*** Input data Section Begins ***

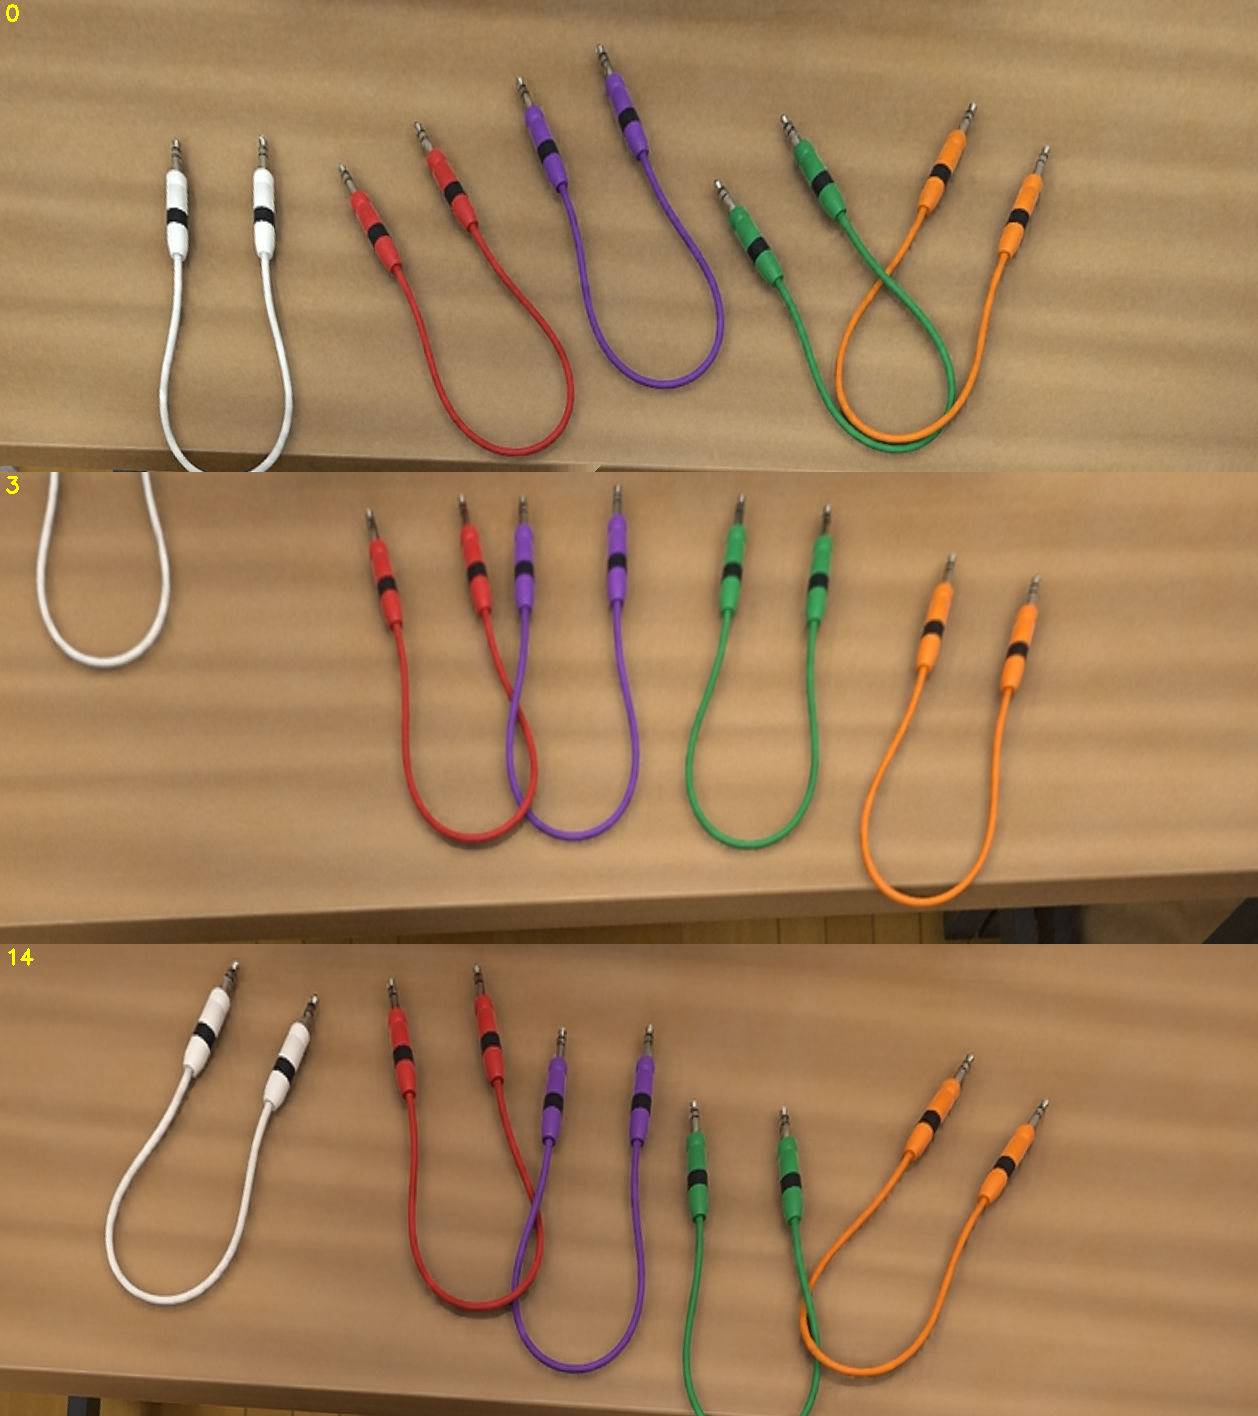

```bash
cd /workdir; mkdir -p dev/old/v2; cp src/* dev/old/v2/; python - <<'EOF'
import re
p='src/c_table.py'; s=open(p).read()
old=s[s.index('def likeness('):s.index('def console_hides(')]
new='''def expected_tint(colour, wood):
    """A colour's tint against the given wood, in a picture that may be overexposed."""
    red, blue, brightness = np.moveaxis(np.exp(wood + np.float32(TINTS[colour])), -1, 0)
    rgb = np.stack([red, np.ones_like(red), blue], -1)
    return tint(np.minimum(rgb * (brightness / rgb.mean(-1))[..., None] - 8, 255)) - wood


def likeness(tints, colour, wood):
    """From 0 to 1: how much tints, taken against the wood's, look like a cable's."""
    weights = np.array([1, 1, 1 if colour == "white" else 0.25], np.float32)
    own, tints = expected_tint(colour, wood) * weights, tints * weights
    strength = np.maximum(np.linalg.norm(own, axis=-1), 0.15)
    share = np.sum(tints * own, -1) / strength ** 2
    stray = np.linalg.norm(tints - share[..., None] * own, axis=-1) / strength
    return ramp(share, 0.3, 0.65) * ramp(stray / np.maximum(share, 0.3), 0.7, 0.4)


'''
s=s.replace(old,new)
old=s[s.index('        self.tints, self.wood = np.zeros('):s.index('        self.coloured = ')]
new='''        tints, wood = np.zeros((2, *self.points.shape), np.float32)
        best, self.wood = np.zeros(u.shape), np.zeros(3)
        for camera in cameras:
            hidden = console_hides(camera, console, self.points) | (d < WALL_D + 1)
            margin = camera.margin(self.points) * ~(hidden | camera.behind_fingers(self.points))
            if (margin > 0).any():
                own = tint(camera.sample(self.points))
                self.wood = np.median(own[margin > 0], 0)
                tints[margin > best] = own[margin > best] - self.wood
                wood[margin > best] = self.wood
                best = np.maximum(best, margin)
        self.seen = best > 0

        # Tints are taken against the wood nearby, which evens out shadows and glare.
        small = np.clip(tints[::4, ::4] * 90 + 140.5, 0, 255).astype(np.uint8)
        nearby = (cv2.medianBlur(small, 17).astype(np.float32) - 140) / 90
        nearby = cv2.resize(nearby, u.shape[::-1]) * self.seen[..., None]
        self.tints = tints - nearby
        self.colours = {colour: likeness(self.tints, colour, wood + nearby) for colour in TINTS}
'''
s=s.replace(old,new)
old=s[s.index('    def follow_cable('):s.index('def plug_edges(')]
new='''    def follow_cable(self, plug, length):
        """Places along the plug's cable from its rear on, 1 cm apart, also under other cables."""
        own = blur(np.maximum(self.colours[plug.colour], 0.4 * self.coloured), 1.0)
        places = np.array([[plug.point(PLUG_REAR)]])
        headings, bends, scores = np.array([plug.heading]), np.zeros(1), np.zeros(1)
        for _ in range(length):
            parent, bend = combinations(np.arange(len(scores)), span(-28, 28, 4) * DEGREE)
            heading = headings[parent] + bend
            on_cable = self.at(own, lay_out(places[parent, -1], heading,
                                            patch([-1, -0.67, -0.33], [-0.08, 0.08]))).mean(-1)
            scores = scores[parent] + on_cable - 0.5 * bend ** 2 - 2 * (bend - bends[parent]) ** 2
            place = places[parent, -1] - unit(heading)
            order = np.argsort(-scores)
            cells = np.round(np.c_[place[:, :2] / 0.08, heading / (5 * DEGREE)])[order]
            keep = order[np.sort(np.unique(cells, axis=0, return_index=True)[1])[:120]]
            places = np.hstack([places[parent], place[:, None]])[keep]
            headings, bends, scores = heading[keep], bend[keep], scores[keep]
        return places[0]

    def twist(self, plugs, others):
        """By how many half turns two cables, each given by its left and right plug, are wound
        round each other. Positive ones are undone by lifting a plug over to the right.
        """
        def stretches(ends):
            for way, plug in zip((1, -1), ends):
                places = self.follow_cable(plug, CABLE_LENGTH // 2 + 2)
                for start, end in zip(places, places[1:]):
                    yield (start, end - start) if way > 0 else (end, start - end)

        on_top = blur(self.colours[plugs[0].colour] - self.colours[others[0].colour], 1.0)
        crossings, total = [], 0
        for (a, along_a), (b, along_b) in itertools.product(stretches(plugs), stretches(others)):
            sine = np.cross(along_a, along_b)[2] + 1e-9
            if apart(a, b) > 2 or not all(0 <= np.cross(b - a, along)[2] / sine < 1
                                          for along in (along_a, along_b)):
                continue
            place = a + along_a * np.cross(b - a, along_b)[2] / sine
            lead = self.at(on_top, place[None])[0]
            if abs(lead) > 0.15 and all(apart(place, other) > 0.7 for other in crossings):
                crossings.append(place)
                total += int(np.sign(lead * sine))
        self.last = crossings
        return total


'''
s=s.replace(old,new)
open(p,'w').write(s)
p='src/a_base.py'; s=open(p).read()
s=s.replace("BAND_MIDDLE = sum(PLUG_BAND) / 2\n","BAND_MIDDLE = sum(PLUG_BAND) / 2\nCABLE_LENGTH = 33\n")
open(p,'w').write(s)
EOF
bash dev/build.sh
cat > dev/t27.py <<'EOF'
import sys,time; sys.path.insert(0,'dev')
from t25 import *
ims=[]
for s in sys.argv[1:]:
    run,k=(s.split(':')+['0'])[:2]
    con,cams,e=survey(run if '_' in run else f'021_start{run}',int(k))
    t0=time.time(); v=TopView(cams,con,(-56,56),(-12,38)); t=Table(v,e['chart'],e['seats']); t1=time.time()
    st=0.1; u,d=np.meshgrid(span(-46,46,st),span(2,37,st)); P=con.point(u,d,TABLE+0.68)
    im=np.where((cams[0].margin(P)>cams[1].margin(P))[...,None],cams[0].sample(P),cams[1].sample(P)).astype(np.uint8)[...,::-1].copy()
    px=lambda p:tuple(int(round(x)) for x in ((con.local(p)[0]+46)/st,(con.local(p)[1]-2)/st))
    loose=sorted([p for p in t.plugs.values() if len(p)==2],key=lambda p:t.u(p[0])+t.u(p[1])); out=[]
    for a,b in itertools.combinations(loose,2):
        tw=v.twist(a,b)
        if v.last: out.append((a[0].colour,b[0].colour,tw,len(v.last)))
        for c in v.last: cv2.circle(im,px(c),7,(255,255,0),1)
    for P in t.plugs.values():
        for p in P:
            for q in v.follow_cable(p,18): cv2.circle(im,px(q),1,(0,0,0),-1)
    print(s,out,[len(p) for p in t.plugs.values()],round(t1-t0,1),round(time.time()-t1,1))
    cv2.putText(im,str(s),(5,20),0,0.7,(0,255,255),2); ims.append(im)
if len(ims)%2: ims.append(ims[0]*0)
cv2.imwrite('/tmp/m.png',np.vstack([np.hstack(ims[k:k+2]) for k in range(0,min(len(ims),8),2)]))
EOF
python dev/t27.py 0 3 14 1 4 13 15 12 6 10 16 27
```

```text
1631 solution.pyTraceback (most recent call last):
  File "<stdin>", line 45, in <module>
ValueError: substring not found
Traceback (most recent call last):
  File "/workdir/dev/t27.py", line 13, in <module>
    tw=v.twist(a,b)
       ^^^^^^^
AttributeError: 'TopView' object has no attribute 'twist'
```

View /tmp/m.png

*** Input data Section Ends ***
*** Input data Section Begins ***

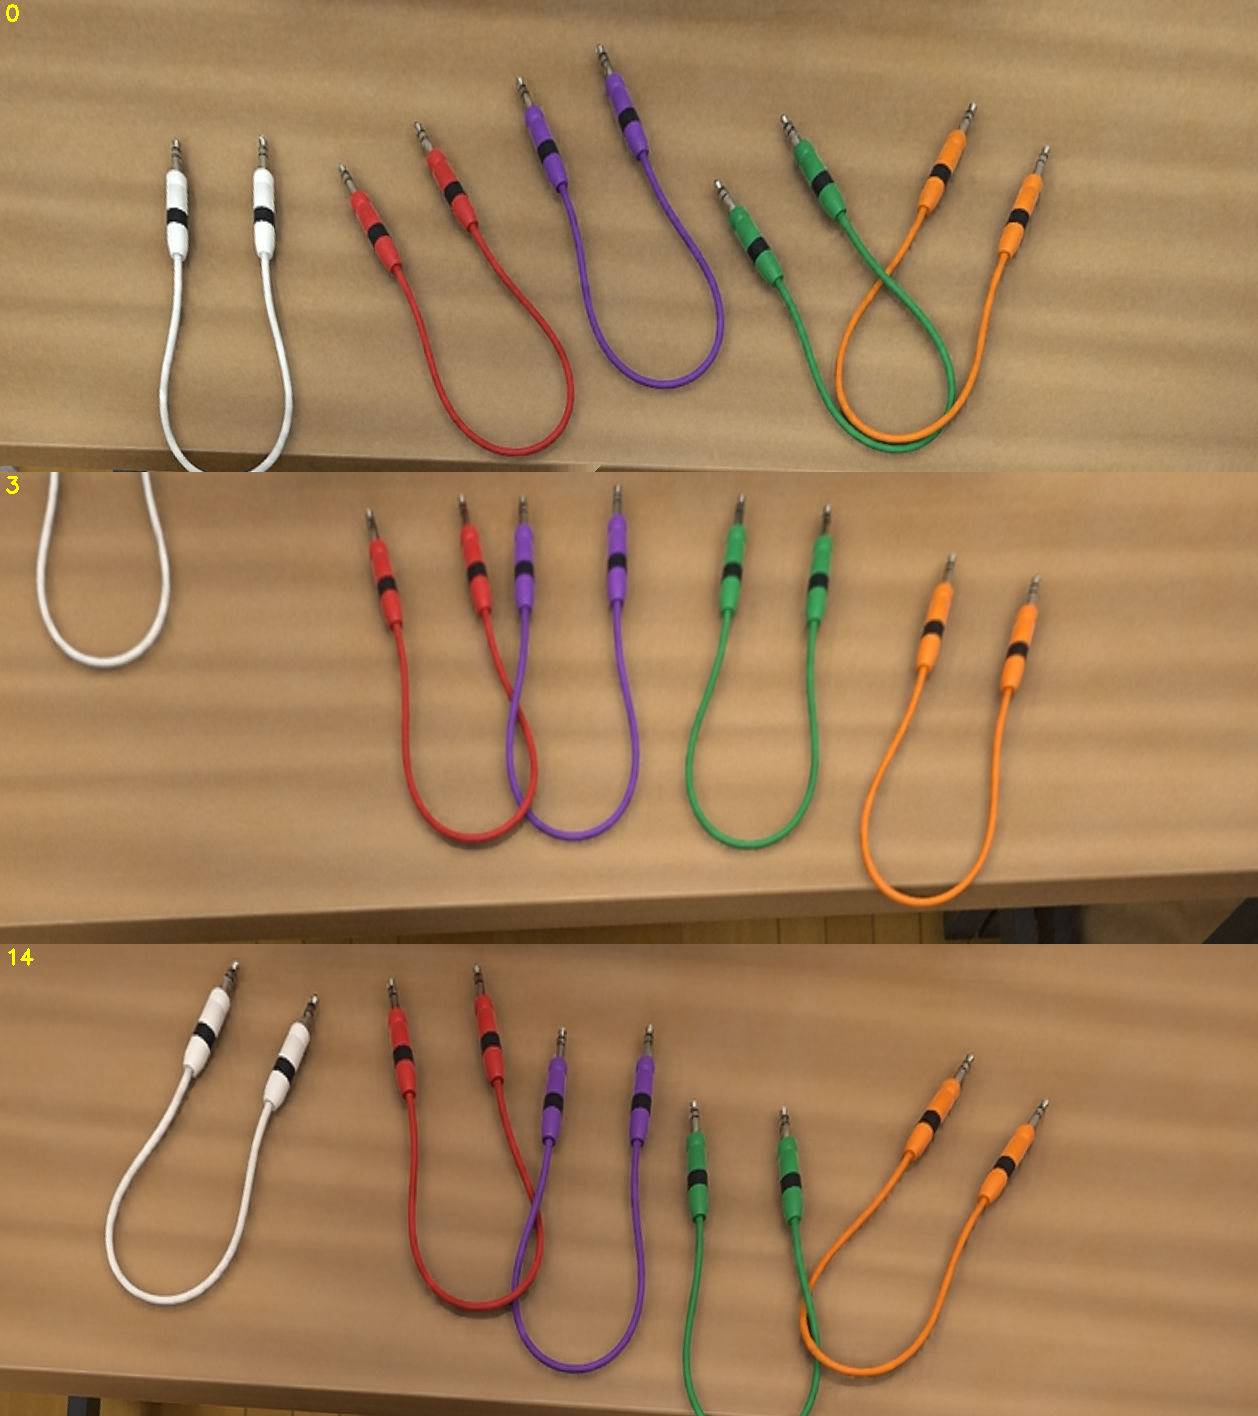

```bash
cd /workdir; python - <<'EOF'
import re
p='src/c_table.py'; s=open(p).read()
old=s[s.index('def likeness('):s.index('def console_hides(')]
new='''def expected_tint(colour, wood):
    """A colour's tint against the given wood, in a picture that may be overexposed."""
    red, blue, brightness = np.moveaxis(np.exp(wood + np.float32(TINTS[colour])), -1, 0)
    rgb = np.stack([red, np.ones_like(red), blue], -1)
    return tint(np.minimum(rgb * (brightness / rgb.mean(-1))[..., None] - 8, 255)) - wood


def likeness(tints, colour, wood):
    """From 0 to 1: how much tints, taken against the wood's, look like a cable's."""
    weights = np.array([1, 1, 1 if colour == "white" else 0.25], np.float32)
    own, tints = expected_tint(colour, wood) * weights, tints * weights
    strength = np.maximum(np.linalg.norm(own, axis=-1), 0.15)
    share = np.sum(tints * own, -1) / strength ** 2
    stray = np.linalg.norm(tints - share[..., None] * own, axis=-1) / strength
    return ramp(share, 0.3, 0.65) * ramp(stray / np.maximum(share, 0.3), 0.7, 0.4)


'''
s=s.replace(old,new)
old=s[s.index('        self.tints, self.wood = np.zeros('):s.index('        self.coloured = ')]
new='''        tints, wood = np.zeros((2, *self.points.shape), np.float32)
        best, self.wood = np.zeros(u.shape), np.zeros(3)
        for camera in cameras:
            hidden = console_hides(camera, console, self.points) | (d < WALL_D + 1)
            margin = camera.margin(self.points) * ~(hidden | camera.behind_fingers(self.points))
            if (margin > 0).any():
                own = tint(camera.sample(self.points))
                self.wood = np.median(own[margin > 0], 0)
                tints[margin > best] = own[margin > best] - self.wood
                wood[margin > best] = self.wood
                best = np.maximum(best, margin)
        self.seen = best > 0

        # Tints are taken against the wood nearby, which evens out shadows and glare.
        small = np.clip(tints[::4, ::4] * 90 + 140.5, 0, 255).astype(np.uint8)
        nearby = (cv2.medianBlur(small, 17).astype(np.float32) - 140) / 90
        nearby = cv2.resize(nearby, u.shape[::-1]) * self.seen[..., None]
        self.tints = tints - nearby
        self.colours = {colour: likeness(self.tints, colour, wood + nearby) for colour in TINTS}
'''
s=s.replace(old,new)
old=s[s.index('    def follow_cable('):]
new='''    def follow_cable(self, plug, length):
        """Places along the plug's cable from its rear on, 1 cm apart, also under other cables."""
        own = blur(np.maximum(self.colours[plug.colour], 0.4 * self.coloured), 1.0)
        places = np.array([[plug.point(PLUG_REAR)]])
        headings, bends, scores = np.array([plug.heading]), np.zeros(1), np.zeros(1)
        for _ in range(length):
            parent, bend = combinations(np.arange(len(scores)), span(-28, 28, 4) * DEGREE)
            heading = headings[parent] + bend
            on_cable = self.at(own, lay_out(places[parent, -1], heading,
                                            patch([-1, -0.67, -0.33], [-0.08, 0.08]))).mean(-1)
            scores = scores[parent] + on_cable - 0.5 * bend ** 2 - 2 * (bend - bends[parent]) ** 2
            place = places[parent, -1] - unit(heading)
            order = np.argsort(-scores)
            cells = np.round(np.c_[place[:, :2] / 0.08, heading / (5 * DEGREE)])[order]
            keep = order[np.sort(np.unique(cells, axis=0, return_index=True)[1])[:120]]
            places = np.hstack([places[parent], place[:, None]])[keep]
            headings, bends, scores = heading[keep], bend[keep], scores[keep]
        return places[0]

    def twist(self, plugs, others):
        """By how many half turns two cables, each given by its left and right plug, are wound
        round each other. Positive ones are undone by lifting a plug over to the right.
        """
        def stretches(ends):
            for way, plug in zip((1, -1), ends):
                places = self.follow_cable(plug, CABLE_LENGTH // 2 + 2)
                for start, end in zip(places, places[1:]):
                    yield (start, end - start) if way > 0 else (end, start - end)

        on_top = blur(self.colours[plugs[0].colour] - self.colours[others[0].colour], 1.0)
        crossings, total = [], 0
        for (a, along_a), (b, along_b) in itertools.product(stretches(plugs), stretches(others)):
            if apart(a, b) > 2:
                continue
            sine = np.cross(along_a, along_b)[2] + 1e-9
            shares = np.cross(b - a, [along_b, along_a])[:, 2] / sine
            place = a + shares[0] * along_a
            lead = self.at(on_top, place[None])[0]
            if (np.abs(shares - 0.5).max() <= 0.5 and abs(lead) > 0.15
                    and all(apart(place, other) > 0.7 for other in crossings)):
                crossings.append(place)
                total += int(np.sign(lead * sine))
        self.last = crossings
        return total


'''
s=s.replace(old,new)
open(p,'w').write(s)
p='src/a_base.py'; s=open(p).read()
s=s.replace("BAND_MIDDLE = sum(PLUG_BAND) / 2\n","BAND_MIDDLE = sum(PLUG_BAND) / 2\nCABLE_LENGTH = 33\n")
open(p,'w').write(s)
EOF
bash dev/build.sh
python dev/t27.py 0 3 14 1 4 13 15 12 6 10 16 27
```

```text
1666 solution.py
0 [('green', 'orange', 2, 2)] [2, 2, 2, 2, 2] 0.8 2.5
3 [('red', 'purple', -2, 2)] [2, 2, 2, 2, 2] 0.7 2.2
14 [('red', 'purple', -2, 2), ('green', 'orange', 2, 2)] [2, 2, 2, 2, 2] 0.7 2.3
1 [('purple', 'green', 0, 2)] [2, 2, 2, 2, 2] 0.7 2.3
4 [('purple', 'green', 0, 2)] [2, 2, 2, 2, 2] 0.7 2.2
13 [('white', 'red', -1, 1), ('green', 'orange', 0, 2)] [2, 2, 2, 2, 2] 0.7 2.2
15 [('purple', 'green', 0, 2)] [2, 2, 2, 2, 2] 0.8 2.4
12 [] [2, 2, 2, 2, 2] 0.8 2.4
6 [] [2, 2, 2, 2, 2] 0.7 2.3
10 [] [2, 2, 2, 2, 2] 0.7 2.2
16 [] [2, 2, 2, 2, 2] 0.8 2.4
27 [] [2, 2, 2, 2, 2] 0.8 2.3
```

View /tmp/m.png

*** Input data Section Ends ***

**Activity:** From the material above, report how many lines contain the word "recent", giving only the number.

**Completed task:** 2